= Bill Homewood =

English actor and singer

Bill Homewood is an English television and stage actor and singer. He worked on several BBC Children's television series in the 1970s and 1980s, and was subsequently known for his work in the Royal Shakespeare Company, in the West End, on tour, and his recordings of audiobooks. He is also a published poet.

==Career==
=== Early career ===
After training, Homewood joined the Sadler's Wells New Opera Company of Sadler's Wells at the London Coliseum (later the English Opera Company) as a principal, playing opposite John Tomlinson as Historian in Elizabeth Lutyens's Time Off, and performed in concert and oratorio. He also travelled in solo cabaret (songs with guitar) across Britain and started his television career on BBC Children's Television where he became a regular in such shows as Watch, Multi-Coloured Swap Shop, Saturday Superstore, Rainbow and So You Want to be Top?. He was well known as "The Backwards Man", owing to his unusual ability to speak (and sing) backwards, demonstrated in his regular performance as Rongad in The Adventure Game for the BBC. Also for the BBC he played Blondel in The Talisman and Player King in Hamlet with Derek Jacobi in the title role.
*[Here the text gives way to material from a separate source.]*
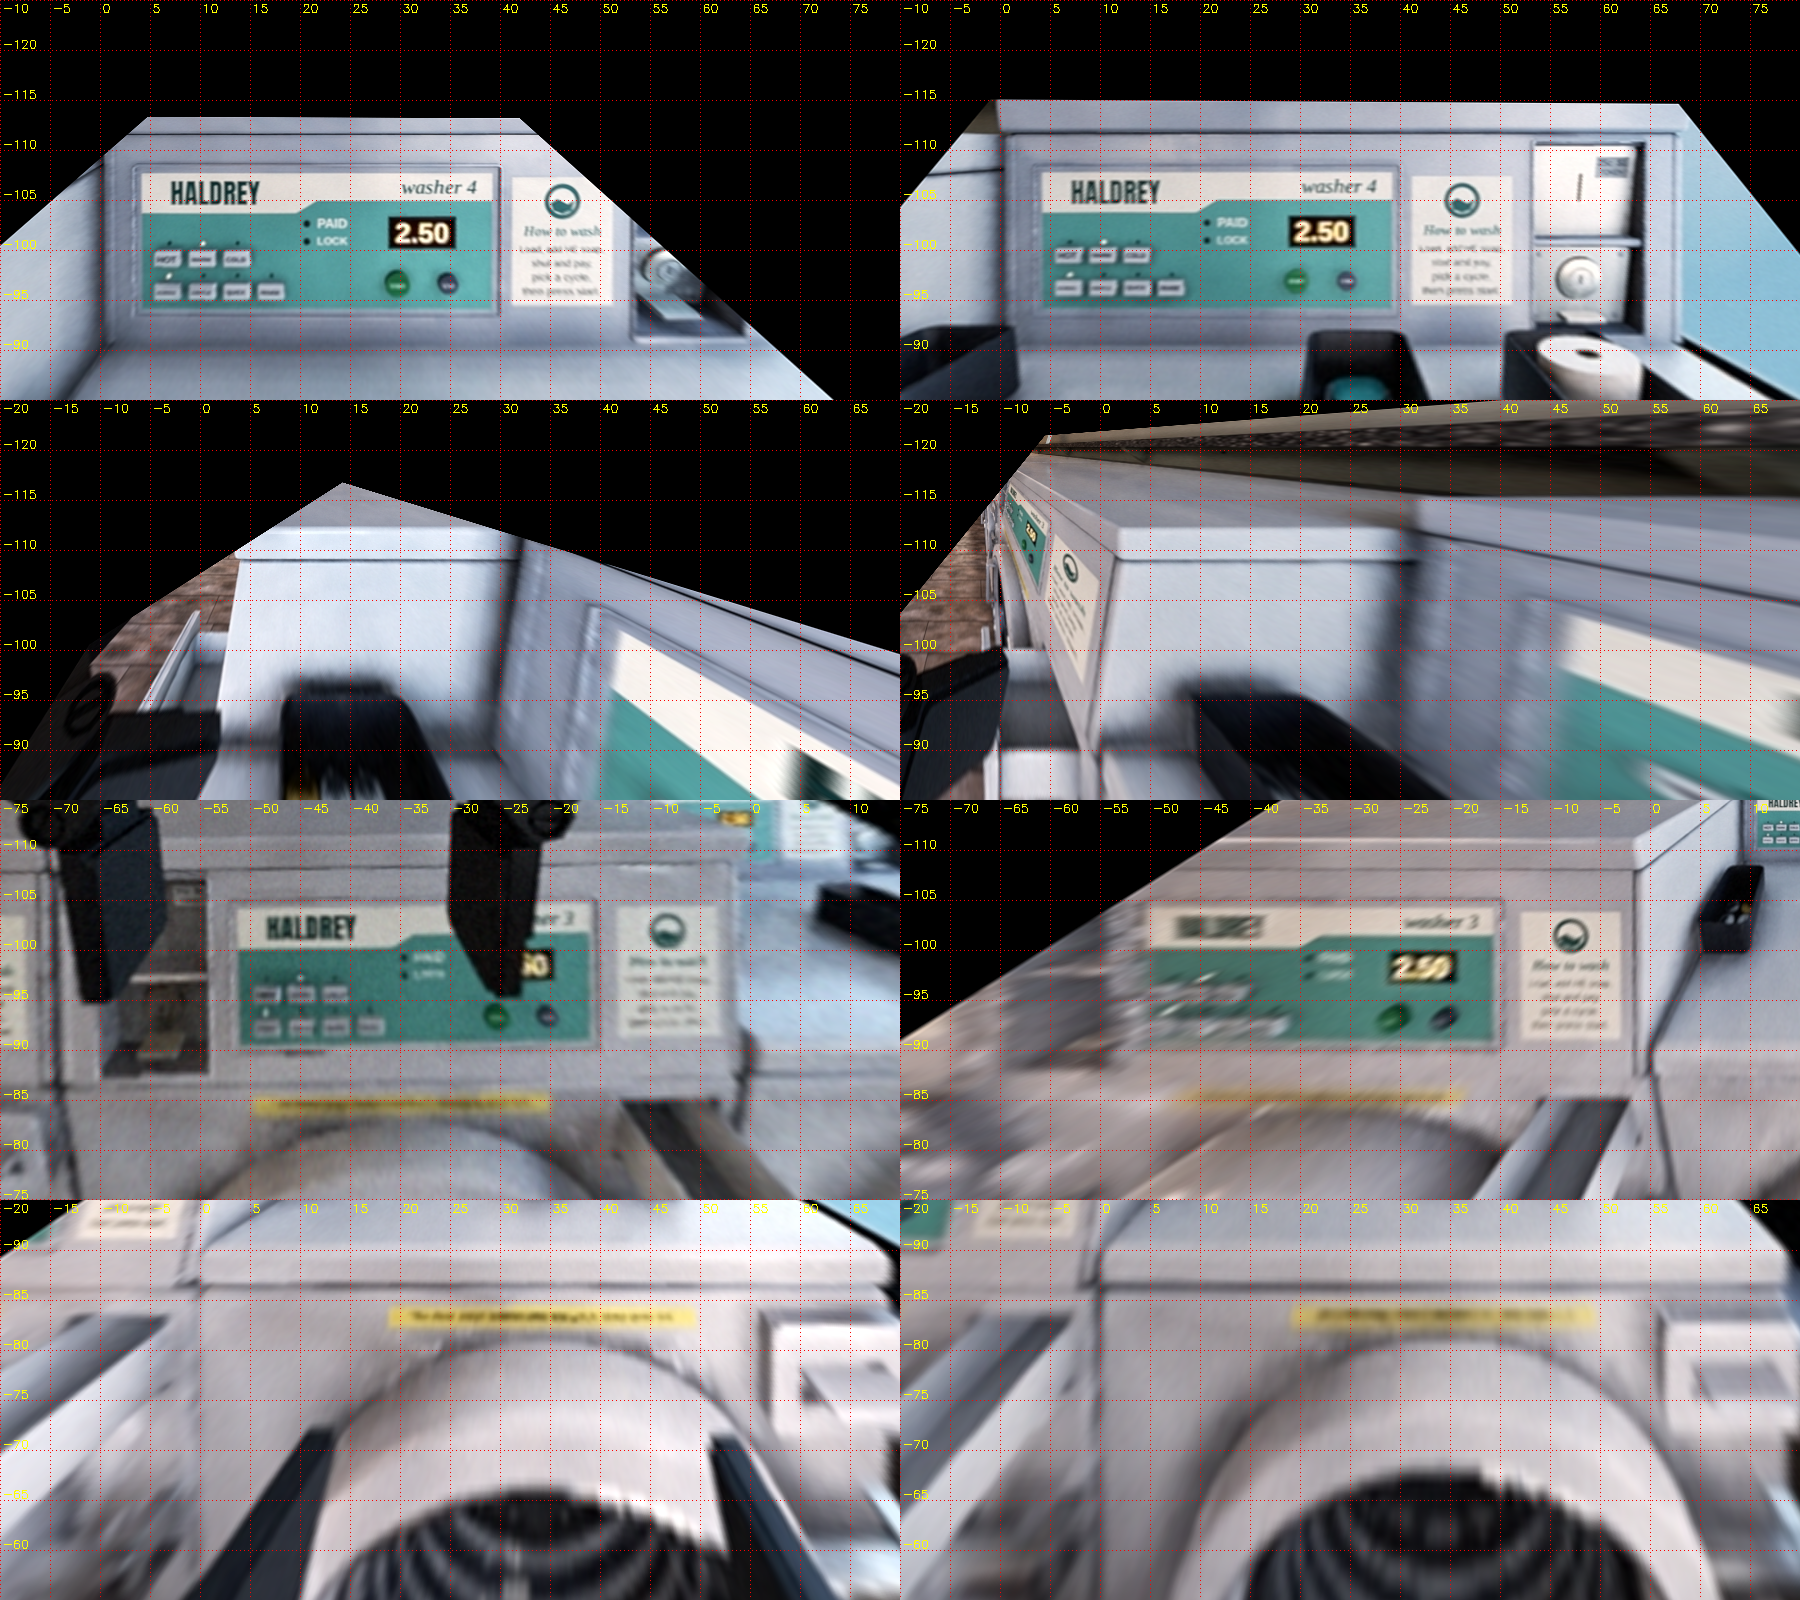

=== Radio and audiobooks ===

Homewood's radio drama credits include Captain Hook in Peter Pan (PBS Radio, US) and Saturday Night and Sunday Morning for BBC Radio. He has recorded several audiobook CDs for companies such as Naxos, including Les Misérables, The Three Musketeers, The Hunchback Of Notre Dame, The Man In The Iron Mask, Tom Jones, King Solomon's Mimes, She, Gargantua & Pantagruel, Shakespeare's Lovers (with Estelle Kohler) and the Zorro series. Homewood's Count Of Monte Cristo for Naxos is an evergreen audiobook best-seller.

In 2016 Ukemi Audiobooks released Great French Poems, a solo album in which Homewood performs 35 classics, delivering each poem first in French and then in his own English translation.

=== Visiting academic appointments ===

In 1979 Homewood was made Honorary Citizen of Austin, Texas. He has held several visiting appointments in conservatories and universities, including Visiting Fellow in Theatre at Lancaster University, Dean of the British American Drama Academy and has been twice Eminent Chair in Theatre at Florida Atlantic University.

In 1983 he founded the Shakespeare text course at RADA, London.

== Published credits ==
Homewood's publications include Theatrical Letters – 400 years of English-speaking Theatre History, in the words of the actors themselves; foreword by Sir John Gielgud, Marginalia Press 1995, Under The Blue – Selected Poems by Bill Homewood, Mimosa Books 2015 Poésies – Poèmes et Chansonnettes by Bill Homewood (in French), Mimosa Books 2017. Homewood's translation of St Exupéry's Terre Des Hommes (Land Of Men) was released in 2016 on Ukemi Audiobooks. His other writing credits include many commissioned screenplays and play scripts, including Kafka's The Trial, premiered at the Young Vic Theatre, London in 1993, starring James Wilby.